At the individual level, raw data were first trimmed to keep only 5 s before and after the experimental task baseline data. Second, data were down‐sampled from 50 Hz to 2 Hz, knowing that the fNIRS signal of interest is within the 0–1 Hz range. The optical density data were then converted to hemoglobin concentration data using the modified Beer–Lambert Law. Noise at the individual level was accounted for using the autoregressive‐iteratively reweighted least squares method (Barker et al., 2013; Caballero‐Gaudes & Reynolds, 2017). Temporal and dispersion derivatives, as well as the discrete cosine transform matrix, were included in the model to account for the signal drifts over time. The individual‐level data were analyzed using the general linear model (GLM; Friston, 2009). The GLM model yielded individual‐level regression coefficients for HbO signals for each channel.
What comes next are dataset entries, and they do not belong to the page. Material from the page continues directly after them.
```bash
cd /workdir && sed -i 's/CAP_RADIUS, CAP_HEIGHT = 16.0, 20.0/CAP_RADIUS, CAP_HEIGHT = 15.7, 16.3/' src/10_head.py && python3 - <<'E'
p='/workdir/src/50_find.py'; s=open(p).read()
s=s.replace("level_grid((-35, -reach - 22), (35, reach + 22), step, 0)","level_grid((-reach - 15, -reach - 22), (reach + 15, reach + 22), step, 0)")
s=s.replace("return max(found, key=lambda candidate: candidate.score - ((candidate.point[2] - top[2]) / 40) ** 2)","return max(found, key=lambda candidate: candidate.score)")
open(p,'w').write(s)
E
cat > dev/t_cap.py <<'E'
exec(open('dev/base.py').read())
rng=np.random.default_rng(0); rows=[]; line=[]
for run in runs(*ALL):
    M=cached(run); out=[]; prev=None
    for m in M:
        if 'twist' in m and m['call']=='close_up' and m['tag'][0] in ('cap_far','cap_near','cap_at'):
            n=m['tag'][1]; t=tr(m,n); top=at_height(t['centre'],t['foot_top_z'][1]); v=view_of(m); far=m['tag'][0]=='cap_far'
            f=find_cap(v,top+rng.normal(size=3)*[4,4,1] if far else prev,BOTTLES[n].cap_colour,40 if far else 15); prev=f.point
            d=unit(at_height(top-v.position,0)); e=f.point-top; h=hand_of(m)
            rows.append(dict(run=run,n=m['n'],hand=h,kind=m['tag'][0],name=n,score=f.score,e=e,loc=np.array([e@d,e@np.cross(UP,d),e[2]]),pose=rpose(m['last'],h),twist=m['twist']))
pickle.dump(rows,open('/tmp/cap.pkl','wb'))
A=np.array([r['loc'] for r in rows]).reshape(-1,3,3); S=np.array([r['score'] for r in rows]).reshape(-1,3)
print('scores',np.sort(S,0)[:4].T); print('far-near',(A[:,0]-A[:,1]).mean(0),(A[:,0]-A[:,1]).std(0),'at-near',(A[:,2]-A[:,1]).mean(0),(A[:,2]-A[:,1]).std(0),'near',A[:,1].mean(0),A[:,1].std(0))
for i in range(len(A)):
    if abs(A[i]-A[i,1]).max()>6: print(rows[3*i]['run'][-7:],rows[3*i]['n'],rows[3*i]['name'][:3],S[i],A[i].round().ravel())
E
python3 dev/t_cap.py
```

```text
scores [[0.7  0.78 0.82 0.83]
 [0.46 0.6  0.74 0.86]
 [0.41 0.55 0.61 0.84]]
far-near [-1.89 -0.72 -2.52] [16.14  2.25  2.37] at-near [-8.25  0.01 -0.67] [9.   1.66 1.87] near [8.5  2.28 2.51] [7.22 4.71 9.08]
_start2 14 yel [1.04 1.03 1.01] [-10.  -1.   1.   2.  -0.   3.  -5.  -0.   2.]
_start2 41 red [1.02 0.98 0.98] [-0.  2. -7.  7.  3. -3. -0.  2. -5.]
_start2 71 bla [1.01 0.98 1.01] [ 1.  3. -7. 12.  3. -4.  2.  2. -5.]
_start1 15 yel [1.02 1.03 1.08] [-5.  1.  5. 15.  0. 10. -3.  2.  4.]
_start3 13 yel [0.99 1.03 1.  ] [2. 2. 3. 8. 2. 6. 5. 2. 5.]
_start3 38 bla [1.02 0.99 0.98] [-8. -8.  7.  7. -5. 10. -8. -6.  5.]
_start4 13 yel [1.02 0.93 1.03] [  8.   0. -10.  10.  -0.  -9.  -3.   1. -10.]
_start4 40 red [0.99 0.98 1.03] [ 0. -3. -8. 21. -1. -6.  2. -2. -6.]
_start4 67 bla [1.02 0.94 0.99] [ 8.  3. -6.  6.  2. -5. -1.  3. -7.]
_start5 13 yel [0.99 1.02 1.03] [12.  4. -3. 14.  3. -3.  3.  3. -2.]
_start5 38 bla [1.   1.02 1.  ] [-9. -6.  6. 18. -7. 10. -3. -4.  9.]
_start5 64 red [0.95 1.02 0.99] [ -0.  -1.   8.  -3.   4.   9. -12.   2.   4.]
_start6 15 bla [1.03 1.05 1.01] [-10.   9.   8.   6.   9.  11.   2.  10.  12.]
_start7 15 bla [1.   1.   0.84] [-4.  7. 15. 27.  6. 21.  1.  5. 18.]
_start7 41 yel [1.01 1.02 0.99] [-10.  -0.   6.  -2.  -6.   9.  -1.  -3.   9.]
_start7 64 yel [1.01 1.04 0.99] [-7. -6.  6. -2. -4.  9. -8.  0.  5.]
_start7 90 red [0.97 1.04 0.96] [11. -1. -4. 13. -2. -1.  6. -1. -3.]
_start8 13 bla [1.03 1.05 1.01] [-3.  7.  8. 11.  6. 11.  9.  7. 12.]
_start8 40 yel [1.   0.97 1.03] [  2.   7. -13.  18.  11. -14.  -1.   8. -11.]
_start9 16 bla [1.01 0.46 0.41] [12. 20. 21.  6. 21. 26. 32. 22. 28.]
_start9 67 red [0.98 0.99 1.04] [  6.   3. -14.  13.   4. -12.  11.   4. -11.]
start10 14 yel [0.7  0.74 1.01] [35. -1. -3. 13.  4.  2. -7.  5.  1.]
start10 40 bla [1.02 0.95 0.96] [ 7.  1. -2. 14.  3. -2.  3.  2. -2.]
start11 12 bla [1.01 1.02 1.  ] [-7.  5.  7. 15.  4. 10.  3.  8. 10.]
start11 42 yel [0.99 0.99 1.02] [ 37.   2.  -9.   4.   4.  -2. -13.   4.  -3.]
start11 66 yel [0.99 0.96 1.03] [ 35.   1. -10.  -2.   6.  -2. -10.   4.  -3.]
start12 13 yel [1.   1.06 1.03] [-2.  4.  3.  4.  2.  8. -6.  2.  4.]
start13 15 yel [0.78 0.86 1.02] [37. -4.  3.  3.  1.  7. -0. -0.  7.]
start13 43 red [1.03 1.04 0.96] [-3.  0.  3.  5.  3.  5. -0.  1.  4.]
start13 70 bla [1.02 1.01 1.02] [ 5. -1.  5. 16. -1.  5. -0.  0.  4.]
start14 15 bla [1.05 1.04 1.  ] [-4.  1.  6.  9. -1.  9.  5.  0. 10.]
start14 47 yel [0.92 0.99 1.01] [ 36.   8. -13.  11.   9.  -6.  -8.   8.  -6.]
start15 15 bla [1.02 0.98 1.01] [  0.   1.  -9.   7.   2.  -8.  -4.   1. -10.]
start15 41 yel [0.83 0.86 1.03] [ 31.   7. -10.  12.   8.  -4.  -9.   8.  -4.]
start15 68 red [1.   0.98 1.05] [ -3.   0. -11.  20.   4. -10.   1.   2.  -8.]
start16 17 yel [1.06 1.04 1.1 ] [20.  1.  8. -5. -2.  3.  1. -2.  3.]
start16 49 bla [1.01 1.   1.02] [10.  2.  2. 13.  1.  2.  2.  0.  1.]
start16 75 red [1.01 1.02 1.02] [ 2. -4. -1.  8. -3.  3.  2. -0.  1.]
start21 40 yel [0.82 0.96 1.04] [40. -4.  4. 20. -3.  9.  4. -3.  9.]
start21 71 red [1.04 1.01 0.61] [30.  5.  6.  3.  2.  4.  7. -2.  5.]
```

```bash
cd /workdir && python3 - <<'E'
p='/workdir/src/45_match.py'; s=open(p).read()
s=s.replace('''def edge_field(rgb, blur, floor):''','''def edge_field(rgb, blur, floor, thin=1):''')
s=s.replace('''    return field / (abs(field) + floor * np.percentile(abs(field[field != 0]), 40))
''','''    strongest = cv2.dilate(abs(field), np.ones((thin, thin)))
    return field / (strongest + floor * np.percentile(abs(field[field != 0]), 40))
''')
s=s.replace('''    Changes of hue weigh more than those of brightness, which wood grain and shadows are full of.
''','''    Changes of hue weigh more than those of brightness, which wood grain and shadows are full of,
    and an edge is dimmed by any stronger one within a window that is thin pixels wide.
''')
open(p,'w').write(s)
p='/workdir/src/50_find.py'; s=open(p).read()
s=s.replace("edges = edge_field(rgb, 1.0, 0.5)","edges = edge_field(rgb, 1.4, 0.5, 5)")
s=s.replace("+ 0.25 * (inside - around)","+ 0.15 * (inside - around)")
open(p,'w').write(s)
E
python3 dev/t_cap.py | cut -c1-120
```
At the group level, we used a linear mixed‐effects model for each data channel. In the linear mixed‐effect models, the task conditions (MA task, MA control, PA task, and PA control) were modeled as a fixed effect, with the participant as a random effect and the individual‐level beta values for HbO and HbR as predicting dependent variables.

Analytical formula. To examine the morphological and PA in English monolingual and Chinese–English bilinguals, we fitted the first linear mixed‐effect model and modeled the interaction between Tasks (PA, MA), Conditions (Task, Control), and Languages (English, Chinese) to predict the beta values for HbO (formula: HbO ~ Language * task * condition + age + maternal education + PPVT + (1 | subject)). We controlled for age, mother's education level, and language proficiency (PPVT). As is standard for block design analyses, brain activation was averaged across the entire block, across all trials within the block. Exploratory analyses that included task accuracy covariates yielded identical outcomes as the model without them. Therefore, we have presented a more parsimonious model.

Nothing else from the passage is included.